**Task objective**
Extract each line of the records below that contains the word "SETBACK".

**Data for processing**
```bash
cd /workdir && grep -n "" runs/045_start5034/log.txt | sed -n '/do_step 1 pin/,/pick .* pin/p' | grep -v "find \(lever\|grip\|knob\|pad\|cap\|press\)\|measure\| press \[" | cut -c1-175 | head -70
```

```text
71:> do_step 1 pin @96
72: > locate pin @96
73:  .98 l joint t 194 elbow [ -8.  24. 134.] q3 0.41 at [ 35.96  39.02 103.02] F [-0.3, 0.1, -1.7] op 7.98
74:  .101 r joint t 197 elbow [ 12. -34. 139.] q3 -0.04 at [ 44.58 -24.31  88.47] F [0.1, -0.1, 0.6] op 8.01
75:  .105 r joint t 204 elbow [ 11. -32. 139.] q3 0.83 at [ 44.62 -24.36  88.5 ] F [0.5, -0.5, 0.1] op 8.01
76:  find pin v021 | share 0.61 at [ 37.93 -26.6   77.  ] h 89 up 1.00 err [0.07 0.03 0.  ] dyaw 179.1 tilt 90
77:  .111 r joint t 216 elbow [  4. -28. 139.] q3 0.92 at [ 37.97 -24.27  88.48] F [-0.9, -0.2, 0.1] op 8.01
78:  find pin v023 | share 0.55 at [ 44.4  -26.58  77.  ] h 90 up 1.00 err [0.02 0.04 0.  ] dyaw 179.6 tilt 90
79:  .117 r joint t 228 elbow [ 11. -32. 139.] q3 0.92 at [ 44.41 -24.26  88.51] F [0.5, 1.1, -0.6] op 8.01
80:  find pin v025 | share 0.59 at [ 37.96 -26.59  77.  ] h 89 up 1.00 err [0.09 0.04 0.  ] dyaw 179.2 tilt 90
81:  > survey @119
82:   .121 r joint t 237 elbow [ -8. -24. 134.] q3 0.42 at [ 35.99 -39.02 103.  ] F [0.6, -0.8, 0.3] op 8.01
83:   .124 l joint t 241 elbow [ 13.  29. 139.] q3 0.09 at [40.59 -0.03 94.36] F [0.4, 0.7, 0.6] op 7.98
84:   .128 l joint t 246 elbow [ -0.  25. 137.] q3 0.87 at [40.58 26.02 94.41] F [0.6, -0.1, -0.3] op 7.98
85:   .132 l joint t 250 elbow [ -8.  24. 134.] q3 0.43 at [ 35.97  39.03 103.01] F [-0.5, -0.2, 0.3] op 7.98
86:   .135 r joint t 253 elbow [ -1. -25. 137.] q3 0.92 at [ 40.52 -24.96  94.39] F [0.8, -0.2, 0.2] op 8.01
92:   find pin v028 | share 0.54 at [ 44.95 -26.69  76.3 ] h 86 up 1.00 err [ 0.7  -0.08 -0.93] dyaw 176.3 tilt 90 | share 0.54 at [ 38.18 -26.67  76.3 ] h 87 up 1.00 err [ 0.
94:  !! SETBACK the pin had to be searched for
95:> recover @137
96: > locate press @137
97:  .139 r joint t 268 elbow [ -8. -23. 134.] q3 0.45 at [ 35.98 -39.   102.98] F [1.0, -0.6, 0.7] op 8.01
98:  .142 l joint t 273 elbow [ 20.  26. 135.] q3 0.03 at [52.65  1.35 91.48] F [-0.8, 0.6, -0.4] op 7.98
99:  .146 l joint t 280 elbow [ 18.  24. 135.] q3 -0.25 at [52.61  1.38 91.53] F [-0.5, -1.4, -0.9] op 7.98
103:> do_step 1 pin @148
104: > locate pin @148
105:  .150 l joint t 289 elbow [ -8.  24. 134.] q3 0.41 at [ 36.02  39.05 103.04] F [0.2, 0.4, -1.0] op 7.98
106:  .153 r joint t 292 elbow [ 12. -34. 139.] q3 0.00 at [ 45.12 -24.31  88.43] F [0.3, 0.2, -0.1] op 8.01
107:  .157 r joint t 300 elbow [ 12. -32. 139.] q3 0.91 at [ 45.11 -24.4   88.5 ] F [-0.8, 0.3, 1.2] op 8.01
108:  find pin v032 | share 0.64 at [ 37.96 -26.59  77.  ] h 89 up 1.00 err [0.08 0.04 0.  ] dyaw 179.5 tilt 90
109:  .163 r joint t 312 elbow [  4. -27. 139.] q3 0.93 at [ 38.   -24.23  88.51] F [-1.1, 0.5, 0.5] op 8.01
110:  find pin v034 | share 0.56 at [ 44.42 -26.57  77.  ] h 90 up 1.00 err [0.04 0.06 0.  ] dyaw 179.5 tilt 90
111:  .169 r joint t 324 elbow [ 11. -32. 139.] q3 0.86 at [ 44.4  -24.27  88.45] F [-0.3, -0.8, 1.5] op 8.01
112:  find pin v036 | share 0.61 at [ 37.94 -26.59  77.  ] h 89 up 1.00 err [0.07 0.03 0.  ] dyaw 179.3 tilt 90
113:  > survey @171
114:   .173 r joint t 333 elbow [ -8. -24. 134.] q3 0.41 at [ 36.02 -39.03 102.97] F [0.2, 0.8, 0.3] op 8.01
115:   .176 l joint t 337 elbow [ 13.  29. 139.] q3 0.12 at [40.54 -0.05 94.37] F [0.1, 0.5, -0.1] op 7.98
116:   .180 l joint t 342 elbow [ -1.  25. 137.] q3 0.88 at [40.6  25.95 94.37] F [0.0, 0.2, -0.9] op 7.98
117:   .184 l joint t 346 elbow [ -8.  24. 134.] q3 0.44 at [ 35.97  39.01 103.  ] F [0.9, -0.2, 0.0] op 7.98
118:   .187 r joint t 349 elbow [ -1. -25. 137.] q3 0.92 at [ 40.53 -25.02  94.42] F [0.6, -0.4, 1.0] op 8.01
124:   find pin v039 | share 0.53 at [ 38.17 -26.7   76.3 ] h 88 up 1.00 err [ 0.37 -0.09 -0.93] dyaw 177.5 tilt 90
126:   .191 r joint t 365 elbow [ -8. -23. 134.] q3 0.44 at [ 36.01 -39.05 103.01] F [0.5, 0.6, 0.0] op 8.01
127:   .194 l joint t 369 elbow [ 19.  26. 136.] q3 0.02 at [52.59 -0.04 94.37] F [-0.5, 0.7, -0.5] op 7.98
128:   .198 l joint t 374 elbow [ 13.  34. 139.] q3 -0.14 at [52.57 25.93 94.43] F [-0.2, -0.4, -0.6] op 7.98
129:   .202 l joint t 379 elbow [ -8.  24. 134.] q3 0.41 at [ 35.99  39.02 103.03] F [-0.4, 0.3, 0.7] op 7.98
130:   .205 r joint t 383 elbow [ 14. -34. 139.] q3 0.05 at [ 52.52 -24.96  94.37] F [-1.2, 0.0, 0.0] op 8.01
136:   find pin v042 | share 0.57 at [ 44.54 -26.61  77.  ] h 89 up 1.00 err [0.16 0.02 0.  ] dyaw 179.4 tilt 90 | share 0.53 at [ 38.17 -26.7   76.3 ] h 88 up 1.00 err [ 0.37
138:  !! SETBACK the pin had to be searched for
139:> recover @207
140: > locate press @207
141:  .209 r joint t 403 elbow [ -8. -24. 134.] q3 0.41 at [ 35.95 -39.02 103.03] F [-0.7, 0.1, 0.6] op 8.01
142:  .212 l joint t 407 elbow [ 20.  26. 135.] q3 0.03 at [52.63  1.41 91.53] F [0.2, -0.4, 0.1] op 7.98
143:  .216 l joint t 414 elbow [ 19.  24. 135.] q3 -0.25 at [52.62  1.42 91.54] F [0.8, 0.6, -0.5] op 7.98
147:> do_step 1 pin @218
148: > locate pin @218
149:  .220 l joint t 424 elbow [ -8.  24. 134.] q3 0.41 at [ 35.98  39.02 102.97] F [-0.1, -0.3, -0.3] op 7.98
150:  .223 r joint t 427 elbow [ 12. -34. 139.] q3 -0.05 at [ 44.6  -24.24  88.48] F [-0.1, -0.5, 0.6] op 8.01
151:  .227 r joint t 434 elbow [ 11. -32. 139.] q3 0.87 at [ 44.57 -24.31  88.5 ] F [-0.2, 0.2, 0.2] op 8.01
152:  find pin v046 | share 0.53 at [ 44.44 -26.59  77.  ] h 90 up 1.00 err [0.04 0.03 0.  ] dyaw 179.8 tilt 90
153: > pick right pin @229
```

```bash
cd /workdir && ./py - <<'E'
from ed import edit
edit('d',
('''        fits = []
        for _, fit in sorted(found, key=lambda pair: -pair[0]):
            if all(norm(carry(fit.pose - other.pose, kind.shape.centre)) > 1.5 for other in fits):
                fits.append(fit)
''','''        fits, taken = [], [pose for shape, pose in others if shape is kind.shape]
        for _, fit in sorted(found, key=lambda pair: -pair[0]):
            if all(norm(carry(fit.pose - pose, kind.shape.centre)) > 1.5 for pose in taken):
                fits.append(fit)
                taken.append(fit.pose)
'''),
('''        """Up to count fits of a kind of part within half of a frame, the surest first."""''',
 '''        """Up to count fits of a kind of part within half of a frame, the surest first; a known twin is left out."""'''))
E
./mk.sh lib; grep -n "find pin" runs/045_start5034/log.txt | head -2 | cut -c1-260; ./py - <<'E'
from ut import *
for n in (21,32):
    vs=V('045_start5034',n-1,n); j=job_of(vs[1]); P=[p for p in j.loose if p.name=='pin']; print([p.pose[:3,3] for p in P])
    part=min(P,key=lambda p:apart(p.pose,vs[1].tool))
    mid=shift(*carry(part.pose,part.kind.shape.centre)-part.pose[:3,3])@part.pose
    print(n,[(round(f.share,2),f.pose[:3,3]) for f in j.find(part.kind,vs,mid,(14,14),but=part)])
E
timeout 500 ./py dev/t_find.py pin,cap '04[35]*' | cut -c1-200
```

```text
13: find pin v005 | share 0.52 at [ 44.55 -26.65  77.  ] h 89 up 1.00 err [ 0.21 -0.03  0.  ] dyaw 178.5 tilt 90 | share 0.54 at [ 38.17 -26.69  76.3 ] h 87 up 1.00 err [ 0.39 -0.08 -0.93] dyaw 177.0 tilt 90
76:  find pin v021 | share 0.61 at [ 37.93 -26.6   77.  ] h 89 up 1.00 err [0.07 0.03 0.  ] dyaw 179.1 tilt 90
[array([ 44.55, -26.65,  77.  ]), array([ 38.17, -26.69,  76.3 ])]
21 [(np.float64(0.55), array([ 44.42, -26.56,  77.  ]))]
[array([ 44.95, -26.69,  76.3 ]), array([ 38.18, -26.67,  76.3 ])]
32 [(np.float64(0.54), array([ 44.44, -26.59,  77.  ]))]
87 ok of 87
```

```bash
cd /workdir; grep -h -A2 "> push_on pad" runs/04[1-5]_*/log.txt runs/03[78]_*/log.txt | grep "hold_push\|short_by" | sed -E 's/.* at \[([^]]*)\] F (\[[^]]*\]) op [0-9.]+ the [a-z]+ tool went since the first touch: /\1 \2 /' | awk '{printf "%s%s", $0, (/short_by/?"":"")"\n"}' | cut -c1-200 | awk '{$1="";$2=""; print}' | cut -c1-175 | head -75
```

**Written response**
94:  !! SETBACK the pin had to be searched for
138:  !! SETBACK the pin had to be searched for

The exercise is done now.